In the summer of 1974, the author Olivia Manning reread the transcript of a BBC radio talk she had given eleven years earlier about her arrival in Cairo in 1941 with her husband, Reggie Smith. Although she was not well, it inspired her to follow her Balkan trilogy (see SF no. 63), detailing the wartime experiences of Harriet and Guy Pringle in Bucharest and Athens, with a second sequence set in Egypt and the Middle East. The task took five years and by the time it was finished Manning had only months to live. She died in July 1980, aged 72.
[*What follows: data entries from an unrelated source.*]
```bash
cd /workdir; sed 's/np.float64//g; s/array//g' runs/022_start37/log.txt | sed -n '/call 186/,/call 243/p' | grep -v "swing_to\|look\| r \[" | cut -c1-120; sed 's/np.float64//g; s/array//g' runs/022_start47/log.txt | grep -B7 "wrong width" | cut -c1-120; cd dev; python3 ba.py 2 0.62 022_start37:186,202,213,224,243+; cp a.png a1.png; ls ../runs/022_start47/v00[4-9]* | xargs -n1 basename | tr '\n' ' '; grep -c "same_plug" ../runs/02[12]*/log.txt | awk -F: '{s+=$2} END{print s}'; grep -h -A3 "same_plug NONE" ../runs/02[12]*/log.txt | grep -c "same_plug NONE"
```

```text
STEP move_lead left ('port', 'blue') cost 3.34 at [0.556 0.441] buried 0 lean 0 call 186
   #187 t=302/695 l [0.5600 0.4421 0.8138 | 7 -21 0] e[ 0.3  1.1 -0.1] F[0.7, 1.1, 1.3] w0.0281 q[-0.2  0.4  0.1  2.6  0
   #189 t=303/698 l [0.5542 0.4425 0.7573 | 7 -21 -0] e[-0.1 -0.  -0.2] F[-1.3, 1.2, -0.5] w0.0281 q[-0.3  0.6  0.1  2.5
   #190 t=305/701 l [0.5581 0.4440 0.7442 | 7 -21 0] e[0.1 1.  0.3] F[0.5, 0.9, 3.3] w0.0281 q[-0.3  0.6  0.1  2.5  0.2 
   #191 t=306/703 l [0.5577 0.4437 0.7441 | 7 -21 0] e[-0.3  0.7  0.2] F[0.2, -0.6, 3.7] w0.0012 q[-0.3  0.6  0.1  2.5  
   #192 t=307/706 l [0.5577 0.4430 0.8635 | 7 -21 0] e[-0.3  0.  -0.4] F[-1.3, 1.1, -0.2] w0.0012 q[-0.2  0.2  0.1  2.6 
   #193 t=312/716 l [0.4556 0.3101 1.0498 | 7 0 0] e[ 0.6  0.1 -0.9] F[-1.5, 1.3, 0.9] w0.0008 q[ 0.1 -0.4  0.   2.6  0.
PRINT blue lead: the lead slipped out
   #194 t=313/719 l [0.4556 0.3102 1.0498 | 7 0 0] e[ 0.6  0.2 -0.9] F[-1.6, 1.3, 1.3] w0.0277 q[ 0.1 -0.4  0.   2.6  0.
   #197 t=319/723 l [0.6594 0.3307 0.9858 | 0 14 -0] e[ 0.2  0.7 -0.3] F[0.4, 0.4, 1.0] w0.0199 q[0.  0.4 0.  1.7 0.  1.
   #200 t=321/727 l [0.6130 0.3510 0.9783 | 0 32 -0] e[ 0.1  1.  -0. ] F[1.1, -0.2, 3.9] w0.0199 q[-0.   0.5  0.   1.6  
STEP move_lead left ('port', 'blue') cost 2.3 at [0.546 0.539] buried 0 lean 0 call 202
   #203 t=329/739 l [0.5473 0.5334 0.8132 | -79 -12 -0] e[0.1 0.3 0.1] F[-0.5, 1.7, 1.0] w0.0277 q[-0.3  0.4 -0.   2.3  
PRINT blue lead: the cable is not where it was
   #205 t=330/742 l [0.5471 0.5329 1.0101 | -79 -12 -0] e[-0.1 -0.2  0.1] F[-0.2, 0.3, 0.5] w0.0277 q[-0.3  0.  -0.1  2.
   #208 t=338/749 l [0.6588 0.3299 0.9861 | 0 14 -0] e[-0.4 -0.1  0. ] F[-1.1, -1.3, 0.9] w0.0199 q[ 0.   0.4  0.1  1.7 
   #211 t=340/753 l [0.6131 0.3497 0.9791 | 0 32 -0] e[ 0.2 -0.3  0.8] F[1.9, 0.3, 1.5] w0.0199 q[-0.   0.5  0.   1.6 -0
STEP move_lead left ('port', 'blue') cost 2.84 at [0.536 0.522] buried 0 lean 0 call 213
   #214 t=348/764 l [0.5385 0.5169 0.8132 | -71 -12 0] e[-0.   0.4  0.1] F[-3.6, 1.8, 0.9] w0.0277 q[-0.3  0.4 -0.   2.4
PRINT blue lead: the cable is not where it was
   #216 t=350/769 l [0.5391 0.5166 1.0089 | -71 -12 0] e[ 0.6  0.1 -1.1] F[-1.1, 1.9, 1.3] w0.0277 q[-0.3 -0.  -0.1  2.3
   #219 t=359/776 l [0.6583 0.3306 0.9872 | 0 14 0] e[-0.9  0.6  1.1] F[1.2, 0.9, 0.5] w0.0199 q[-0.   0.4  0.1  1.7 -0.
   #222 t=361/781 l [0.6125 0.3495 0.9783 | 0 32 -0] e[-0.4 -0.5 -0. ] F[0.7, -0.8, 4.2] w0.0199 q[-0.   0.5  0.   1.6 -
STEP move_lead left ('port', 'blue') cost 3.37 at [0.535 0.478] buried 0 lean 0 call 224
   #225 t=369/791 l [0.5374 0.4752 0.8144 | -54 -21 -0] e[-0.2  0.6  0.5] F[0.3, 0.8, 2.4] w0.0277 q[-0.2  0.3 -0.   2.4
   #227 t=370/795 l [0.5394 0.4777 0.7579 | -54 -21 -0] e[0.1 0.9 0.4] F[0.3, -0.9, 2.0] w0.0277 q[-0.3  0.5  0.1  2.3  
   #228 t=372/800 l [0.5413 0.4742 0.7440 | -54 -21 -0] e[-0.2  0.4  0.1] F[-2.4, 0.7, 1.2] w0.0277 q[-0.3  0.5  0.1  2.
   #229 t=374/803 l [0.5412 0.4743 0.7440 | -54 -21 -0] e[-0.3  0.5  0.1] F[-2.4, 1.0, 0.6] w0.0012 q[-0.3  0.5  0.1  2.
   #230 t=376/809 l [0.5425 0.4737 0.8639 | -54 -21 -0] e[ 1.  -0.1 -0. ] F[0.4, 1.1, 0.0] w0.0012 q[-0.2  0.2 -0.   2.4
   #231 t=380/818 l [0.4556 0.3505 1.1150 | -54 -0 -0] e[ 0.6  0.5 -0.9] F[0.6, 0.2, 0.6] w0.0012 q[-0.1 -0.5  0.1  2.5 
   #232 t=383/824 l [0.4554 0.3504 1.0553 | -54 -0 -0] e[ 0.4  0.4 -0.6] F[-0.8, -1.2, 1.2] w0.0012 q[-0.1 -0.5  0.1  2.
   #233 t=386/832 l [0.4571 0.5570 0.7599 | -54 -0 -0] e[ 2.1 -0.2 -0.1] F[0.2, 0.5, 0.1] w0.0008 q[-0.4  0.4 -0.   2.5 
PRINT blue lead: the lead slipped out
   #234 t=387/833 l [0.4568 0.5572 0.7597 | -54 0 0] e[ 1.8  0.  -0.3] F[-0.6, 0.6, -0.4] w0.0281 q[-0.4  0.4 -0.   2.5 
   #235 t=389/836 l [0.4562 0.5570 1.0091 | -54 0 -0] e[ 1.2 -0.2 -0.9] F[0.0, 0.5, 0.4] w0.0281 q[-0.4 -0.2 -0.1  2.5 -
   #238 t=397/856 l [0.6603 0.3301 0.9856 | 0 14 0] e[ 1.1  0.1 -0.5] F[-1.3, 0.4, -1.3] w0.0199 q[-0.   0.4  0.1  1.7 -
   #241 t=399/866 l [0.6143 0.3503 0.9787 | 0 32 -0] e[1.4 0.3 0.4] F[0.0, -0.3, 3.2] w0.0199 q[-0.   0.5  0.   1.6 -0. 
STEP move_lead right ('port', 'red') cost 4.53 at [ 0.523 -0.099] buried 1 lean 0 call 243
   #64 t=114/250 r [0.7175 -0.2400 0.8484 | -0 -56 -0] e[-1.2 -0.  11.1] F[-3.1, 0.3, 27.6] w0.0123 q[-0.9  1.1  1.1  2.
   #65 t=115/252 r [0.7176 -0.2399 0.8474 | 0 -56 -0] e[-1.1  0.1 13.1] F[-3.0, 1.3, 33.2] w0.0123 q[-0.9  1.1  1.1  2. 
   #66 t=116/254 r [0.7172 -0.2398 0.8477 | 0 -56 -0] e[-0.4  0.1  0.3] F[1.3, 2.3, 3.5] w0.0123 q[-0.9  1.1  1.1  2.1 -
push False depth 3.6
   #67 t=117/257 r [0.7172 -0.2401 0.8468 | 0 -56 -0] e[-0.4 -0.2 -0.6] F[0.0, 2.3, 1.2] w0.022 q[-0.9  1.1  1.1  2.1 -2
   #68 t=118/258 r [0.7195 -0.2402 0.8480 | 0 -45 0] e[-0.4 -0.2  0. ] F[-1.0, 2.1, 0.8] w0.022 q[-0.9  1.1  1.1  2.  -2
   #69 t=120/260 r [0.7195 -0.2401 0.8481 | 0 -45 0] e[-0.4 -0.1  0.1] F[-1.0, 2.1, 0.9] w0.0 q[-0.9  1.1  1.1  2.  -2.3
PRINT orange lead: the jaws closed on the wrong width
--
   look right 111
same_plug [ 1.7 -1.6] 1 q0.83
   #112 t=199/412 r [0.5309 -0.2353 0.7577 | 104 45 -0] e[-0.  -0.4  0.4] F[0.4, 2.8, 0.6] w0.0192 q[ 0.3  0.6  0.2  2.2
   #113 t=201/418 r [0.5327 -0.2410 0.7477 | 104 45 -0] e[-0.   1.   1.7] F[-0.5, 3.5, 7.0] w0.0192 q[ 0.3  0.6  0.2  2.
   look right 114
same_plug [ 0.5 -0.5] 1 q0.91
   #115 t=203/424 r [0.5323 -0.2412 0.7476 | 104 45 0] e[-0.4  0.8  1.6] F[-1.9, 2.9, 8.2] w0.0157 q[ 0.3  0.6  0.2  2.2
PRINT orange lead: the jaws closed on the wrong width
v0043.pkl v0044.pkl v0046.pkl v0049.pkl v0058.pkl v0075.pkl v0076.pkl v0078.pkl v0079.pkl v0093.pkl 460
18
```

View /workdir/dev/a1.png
She made no secret of the fact that the Balkan trilogy was strongly autobiographical, both in its dissection of an English community living under the threat of German invasion and its depiction of a marriage under strain. Like Manning, Harriet is newly married to a man whose gregarious spirit leads him to embrace others, to her emotional exclusion. By the close of the first sequence, however, she acknowledges that the perils of war have forced them to a mutual understanding and that the only certainty left to them is to stay together.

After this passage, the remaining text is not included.